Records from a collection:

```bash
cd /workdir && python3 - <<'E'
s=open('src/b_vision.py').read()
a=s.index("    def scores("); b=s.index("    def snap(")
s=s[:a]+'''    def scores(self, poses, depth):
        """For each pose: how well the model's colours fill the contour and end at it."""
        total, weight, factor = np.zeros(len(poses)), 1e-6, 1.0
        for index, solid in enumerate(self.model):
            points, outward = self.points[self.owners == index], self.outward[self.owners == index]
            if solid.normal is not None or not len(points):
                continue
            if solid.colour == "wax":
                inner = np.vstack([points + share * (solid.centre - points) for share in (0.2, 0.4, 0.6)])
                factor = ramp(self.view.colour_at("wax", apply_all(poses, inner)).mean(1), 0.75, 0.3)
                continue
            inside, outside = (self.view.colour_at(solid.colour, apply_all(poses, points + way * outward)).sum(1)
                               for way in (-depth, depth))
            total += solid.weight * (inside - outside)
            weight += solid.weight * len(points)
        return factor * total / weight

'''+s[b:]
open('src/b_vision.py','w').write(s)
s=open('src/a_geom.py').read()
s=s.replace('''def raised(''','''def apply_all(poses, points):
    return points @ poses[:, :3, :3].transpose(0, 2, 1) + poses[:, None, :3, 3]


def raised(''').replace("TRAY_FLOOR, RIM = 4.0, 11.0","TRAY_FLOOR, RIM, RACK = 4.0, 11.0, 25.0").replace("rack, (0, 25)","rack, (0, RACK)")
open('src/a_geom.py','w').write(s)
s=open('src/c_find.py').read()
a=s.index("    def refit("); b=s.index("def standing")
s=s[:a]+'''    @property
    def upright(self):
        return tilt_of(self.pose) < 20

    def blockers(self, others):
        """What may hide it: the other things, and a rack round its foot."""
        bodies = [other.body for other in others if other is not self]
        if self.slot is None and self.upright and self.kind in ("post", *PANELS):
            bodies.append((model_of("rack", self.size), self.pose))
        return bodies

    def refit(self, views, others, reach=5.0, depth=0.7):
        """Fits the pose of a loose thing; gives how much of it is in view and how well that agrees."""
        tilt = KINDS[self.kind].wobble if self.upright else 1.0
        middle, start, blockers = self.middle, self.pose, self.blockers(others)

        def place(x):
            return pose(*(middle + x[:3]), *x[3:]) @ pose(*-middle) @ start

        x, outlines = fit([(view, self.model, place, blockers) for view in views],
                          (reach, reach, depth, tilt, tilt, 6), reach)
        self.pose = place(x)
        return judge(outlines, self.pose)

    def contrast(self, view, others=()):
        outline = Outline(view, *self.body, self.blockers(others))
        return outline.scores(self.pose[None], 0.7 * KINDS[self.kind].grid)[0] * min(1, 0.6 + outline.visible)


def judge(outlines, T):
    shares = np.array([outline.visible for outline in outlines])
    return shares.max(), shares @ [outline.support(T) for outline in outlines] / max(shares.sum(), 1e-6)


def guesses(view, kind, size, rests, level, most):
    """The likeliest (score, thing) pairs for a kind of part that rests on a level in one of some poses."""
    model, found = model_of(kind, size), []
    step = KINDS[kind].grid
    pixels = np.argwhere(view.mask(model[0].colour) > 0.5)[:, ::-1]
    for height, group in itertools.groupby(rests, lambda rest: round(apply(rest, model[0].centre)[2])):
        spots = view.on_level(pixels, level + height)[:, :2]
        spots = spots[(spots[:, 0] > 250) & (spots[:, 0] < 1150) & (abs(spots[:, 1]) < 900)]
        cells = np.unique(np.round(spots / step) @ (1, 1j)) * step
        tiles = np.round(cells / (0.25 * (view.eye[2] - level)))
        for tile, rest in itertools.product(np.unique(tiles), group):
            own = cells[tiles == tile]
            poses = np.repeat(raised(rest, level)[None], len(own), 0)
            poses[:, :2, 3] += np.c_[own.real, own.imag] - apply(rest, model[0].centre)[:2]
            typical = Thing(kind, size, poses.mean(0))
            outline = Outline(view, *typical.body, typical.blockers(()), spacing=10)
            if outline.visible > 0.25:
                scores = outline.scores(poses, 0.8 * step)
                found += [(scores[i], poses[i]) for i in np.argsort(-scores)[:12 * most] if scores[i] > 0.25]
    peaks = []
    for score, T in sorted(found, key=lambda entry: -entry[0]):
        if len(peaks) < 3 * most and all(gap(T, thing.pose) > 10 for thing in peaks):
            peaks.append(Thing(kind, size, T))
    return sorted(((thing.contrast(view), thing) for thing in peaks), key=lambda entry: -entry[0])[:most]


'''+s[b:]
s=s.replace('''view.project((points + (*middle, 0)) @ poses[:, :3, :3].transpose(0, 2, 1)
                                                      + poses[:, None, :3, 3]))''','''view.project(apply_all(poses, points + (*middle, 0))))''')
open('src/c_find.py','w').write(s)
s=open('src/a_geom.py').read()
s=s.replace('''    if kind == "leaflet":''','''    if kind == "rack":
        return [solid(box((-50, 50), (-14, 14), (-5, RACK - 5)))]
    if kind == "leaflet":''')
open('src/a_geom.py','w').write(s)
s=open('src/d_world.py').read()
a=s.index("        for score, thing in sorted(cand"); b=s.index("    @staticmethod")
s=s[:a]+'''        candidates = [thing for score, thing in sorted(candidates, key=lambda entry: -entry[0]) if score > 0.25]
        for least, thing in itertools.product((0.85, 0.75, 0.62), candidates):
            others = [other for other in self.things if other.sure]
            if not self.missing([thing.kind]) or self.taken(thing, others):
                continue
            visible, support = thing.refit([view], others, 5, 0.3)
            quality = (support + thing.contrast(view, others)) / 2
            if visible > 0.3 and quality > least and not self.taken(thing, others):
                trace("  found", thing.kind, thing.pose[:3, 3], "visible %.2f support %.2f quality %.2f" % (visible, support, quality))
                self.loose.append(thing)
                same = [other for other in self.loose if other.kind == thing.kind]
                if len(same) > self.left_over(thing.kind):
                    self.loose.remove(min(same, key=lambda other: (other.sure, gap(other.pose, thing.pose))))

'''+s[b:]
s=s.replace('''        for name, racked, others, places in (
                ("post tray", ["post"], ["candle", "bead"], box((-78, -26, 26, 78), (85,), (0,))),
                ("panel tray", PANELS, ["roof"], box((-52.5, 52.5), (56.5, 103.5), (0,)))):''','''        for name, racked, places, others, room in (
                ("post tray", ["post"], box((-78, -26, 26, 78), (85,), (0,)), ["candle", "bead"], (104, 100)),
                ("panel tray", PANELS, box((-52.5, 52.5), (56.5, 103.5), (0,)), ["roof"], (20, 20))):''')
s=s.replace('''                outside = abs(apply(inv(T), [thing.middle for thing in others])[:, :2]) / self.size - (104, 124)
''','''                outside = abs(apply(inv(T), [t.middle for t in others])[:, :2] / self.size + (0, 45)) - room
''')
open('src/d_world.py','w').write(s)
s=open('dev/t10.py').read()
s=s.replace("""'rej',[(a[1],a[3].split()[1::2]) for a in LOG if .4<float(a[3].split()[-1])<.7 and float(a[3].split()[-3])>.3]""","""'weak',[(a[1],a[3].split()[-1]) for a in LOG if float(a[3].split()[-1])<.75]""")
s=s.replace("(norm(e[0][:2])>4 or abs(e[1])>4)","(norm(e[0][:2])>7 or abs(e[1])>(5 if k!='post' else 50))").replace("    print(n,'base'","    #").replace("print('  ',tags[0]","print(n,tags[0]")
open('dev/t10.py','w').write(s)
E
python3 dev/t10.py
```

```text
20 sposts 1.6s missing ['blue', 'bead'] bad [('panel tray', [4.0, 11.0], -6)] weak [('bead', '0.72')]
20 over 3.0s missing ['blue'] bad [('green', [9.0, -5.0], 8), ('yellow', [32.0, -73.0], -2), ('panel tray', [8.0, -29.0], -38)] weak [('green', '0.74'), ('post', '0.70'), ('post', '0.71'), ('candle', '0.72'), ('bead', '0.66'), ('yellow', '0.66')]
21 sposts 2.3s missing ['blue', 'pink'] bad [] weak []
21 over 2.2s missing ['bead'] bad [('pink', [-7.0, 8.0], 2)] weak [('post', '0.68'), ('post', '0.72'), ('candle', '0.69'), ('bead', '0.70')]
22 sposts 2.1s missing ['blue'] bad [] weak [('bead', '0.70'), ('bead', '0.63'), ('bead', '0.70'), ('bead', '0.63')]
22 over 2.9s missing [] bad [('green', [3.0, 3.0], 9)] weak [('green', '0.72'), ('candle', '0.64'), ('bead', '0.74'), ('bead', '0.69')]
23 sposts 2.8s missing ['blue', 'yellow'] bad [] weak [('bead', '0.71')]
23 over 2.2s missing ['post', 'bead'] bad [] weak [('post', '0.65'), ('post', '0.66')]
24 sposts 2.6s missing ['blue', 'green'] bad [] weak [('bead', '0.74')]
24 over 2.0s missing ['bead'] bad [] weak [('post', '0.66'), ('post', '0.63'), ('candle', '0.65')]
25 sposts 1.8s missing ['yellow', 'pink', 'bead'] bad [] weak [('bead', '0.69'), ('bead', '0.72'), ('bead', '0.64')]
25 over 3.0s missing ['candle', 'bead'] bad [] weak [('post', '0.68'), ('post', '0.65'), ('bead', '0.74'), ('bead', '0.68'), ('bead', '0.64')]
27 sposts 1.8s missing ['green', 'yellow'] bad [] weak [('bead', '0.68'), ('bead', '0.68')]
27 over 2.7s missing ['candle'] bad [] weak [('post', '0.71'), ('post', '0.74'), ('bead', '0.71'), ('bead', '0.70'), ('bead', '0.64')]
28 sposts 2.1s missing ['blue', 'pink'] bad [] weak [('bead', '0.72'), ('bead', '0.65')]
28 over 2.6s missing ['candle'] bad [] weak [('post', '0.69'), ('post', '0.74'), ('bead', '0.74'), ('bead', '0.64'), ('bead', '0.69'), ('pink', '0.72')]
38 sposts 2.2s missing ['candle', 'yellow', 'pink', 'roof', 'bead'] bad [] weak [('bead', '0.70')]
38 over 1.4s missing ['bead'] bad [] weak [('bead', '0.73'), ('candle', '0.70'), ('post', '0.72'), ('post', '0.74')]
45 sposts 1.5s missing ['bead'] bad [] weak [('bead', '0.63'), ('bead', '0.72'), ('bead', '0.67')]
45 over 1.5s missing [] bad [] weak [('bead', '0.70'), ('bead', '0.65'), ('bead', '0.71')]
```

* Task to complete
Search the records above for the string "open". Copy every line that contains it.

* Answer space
s=open('src/b_vision.py').read()
open('src/b_vision.py','w').write(s)
s=open('src/a_geom.py').read()
open('src/a_geom.py','w').write(s)
s=open('src/c_find.py').read()
open('src/c_find.py','w').write(s)
s=open('src/a_geom.py').read()
open('src/a_geom.py','w').write(s)
s=open('src/d_world.py').read()
open('src/d_world.py','w').write(s)
s=open('dev/t10.py').read()
open('dev/t10.py','w').write(s)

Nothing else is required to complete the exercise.